I’m a big fan of budgeting, planning and strategizing about what’s important in our lives. Part of this process is financial planning.
I recently read that a significant portion of financial planners either don’t charge for plans or don’t do them at all for their clients. I find this an amazing statistic. At the same time I spent a fair amount of time wondering why this is true.
The thought occurred to me that financial planning is often like business plans. The plans are too long, too complicated and have too many moving parts. As a result, clients aren’t interested in them and advisors get frustrated putting together complex and or complicated plans that their clients never really understand.
Instead, if we concentrate on talking about the really important things in ones life and how we’re going to fund those important items, we’re more likely to have more reception from our clients about the financial planning process.

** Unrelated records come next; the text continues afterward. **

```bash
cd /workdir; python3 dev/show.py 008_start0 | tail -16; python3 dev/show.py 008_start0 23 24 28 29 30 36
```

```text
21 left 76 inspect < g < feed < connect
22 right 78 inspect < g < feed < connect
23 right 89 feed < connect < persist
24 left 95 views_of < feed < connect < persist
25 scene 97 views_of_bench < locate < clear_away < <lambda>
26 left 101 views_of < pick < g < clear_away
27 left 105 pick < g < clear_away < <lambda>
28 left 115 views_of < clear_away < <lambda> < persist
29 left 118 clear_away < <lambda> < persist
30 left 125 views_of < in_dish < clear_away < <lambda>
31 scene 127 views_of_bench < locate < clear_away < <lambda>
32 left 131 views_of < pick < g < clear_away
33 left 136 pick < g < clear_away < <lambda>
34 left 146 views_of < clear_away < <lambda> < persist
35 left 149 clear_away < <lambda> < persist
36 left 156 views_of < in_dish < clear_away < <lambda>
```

Those of us in the financial planning world know that when we do a complicated plan based on past return rates that our plan is incorrect before it even goes out the door. If instead, we used a simplified tool that didn’t try to get the last dollar right, but gave the client an idea if they were on track or not, we would have more enthusiasm from our clients and more long-term compliance with staying with a plan.
At the end of the day, a financial plan is really more about having our clients take the right steps than it is about whether we’re going to be able to retire at 62, 63 or 64. Between now and then there are too many things we have no idea are going to happen that will impact the plan.
We do know that there are best practices and steps our clients need to take to reach their life goals. If we help our clients understand what those goals are, then it’s relatively easy to put together a simple plan that is short, to the point and lets the client know whether they’re on track or off track.
At the same time, it’s important for our clients to understand that all financial plans need to be reviewed at least every five years. The vast majority of us will have had changes happen during that period that impact our goals and needs. Making appropriate changes in a simple plan allow us to help our clients stay pointed in a direction that will help them reach their goals.
And, isn’t that what planning really is about? If we simplified the planning process would that make your life better?